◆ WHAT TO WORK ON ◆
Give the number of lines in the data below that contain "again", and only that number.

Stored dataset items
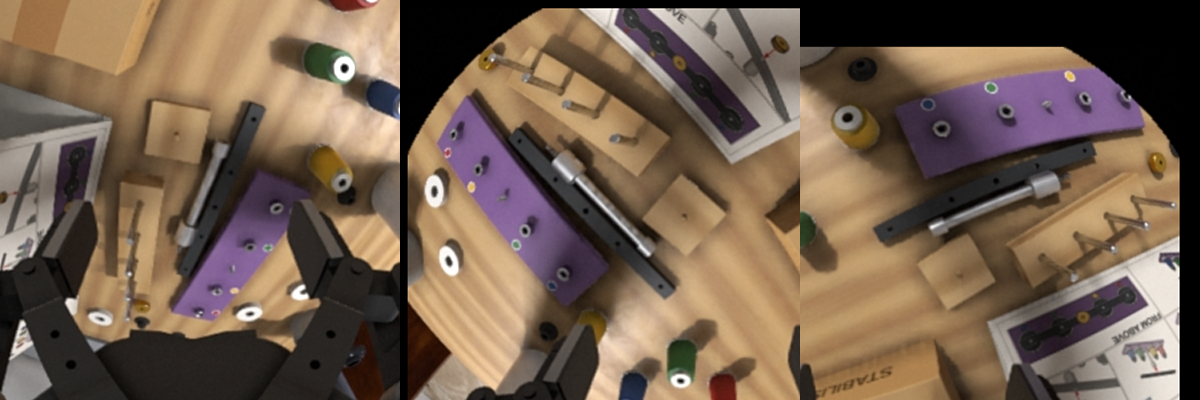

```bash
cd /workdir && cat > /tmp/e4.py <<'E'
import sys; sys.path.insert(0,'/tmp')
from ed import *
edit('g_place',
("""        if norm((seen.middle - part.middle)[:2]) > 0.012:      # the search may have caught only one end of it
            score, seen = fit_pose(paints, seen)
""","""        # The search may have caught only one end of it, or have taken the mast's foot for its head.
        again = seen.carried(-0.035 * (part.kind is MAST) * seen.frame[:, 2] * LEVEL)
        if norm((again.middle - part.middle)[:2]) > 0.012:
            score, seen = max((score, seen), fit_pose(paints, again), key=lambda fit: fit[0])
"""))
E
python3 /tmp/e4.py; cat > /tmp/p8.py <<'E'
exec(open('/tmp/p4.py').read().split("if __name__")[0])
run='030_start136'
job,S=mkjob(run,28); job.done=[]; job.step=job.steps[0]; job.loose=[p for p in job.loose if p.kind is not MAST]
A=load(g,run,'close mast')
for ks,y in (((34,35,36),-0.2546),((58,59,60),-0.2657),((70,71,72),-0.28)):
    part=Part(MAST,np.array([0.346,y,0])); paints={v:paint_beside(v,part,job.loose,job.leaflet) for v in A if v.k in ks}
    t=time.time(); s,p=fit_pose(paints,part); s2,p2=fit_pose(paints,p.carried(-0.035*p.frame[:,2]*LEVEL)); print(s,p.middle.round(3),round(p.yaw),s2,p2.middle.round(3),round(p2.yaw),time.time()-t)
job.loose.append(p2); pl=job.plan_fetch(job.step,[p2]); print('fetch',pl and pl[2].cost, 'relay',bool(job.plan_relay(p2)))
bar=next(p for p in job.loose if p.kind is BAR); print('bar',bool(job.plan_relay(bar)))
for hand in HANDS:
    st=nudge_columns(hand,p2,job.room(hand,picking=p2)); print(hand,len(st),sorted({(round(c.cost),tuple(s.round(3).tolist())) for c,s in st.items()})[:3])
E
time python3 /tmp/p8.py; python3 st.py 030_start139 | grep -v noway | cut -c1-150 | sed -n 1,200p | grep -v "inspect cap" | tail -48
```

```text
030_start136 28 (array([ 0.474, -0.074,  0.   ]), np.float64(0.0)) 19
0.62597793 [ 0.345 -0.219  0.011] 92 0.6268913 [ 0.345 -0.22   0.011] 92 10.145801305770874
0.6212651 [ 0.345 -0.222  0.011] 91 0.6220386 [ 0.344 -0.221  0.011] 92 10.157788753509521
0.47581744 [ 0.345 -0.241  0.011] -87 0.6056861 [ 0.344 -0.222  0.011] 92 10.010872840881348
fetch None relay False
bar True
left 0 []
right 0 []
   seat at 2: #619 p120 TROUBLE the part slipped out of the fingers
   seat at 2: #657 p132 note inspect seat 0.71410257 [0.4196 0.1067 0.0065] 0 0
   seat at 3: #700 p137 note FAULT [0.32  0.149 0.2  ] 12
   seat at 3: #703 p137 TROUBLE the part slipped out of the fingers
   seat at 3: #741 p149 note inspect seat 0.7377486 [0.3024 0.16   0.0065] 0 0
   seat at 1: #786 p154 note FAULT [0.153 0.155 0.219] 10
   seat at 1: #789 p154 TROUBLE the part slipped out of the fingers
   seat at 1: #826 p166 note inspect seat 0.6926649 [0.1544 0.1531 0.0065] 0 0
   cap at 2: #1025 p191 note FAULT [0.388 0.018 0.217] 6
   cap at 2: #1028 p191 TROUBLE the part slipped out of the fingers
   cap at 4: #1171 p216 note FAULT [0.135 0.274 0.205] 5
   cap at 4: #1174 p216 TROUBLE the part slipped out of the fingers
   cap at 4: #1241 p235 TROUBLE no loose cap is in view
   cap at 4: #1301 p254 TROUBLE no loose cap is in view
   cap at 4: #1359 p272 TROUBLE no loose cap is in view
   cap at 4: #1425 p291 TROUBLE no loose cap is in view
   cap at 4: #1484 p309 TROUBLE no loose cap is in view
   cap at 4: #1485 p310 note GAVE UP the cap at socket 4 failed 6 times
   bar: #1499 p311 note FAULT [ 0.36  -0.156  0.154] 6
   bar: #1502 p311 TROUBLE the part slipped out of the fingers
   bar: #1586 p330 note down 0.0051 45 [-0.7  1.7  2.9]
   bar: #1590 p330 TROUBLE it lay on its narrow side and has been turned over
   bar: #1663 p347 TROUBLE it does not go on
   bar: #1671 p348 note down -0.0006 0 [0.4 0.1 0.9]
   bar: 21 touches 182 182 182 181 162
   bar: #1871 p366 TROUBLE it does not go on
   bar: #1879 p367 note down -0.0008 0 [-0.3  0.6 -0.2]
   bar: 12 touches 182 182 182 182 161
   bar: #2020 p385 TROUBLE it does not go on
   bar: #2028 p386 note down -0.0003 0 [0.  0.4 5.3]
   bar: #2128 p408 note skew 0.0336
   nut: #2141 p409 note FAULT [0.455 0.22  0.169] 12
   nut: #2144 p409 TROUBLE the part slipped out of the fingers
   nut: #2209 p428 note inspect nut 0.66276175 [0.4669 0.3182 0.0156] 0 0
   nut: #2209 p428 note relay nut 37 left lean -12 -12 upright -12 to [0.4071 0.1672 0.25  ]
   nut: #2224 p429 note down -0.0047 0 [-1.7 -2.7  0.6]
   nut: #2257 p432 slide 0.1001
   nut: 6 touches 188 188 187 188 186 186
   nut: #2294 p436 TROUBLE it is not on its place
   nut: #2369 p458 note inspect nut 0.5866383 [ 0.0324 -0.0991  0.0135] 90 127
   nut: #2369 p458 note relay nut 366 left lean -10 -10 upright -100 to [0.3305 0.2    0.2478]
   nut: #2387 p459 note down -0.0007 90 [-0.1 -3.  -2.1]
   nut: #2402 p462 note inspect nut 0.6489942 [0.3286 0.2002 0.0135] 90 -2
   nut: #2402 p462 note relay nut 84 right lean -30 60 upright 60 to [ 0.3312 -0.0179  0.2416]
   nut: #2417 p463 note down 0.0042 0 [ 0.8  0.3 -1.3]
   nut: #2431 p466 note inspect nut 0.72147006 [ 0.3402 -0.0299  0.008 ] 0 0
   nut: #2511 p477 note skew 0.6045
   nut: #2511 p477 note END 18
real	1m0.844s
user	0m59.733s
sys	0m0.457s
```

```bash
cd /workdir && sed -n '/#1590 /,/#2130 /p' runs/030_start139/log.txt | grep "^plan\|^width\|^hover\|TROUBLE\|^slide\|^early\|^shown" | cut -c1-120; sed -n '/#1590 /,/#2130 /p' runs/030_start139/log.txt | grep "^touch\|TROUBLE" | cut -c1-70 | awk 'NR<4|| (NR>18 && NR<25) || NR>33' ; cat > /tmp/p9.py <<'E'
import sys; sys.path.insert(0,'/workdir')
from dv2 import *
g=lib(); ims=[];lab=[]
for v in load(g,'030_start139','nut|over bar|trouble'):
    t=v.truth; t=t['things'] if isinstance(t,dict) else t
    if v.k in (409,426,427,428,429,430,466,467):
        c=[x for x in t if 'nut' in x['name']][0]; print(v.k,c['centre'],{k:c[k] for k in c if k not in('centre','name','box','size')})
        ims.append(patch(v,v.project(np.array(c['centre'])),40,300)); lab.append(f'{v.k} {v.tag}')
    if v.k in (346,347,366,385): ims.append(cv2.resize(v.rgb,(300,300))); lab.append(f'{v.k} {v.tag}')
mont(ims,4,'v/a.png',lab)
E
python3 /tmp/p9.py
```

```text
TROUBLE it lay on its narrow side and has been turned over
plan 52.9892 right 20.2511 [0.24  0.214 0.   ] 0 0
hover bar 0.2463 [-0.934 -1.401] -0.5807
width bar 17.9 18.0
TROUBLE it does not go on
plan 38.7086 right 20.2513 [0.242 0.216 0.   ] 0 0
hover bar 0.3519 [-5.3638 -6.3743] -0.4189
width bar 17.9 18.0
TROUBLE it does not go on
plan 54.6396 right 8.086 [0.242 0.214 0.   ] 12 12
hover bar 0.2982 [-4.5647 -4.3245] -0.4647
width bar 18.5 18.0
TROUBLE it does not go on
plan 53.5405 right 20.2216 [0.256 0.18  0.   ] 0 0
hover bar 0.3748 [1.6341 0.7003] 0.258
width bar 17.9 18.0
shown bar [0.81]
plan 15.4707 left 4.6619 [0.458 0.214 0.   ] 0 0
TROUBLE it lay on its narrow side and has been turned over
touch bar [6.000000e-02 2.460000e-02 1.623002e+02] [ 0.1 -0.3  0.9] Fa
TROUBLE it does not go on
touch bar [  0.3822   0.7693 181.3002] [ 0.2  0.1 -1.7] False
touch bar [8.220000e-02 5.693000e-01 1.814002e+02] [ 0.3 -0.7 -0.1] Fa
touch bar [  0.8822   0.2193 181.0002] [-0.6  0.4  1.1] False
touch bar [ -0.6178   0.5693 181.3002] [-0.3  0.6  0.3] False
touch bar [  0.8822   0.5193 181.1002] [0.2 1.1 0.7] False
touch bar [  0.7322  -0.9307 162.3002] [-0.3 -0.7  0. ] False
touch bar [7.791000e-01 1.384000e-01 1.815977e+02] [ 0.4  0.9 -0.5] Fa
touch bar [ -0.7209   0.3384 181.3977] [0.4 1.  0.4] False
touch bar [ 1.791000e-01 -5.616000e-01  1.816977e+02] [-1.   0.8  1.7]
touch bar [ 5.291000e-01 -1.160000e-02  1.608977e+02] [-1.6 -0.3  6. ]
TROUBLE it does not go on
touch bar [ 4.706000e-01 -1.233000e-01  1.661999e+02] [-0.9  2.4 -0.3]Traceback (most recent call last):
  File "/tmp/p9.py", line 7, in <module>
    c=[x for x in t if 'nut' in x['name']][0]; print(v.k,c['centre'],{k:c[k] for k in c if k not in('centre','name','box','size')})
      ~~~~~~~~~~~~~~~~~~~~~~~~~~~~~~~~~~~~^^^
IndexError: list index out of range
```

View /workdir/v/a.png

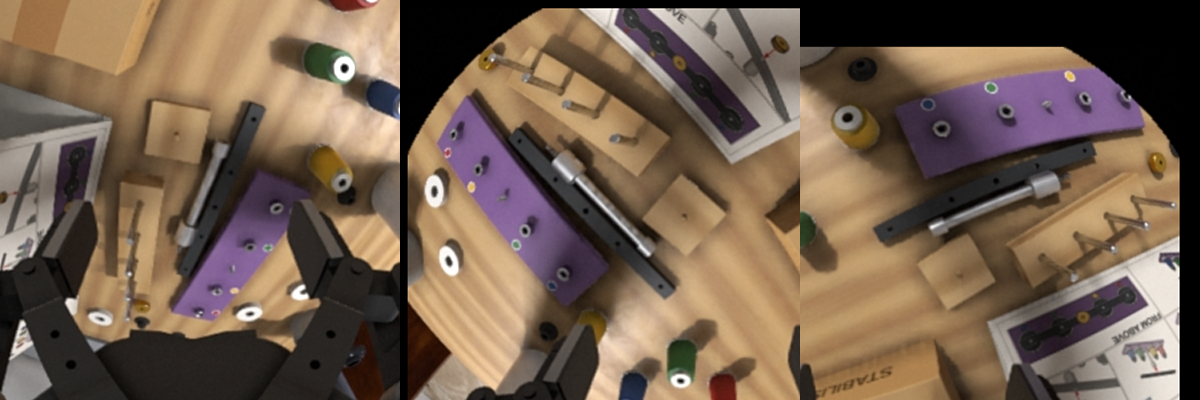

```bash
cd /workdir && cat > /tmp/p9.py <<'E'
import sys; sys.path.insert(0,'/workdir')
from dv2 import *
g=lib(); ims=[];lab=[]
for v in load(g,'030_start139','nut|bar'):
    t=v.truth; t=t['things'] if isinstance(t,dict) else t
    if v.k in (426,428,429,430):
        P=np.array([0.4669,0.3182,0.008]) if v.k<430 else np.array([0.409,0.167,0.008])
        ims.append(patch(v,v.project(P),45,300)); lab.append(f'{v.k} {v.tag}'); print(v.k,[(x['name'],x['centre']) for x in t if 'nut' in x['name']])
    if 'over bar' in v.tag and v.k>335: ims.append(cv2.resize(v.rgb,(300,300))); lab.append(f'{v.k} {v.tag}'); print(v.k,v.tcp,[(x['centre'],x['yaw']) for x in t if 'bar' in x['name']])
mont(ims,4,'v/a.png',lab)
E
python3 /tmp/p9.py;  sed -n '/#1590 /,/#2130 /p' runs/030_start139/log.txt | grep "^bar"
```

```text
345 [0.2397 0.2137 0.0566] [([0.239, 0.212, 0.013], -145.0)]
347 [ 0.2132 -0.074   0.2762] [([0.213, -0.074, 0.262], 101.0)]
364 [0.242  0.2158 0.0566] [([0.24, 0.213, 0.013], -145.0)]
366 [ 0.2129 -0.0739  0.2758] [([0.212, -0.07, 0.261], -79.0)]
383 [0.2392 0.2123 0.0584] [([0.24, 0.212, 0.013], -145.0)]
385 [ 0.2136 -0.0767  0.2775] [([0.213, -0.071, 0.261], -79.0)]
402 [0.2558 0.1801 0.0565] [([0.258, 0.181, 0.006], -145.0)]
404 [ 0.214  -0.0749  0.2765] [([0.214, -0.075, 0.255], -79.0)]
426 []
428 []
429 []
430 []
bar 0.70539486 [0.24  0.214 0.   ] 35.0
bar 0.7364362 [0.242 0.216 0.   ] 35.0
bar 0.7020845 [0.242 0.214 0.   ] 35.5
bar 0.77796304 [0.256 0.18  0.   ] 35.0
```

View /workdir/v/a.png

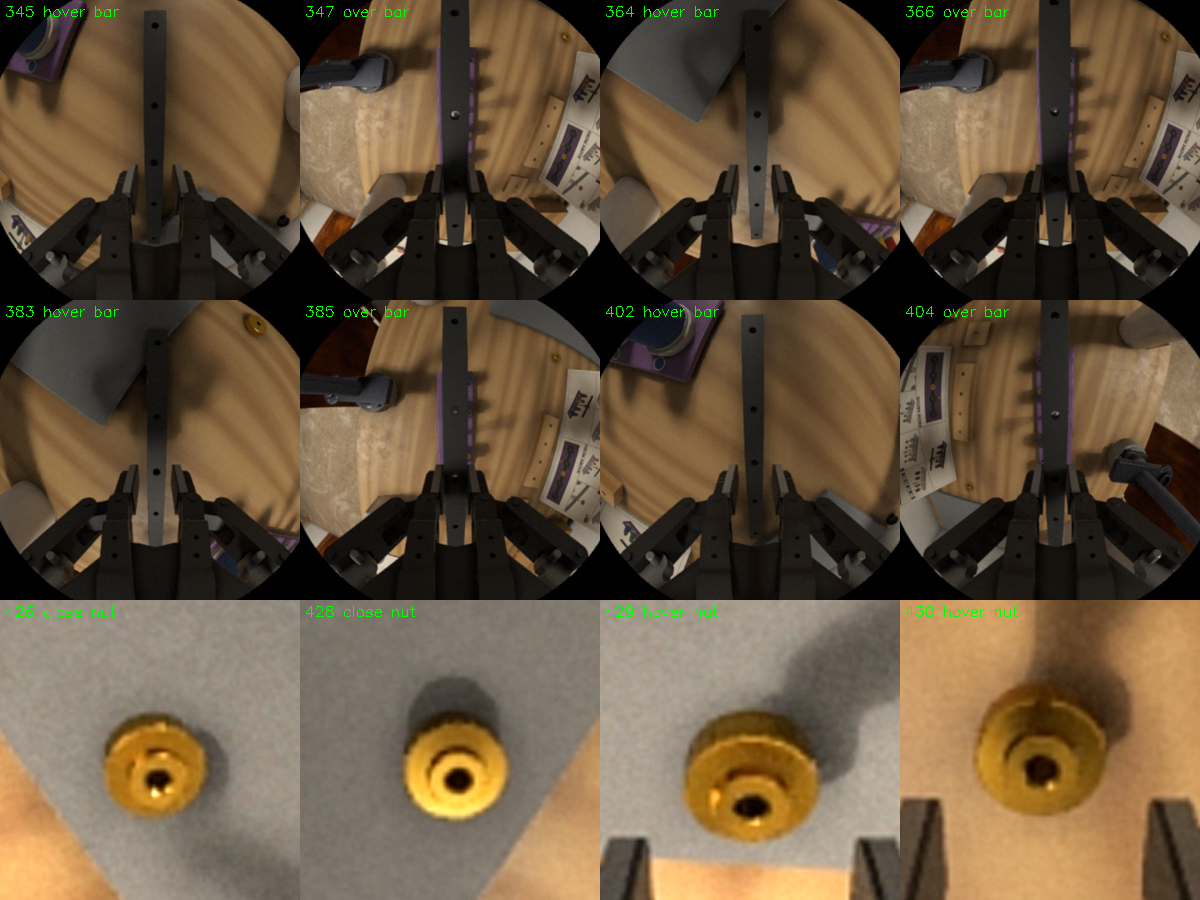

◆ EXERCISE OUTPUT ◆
3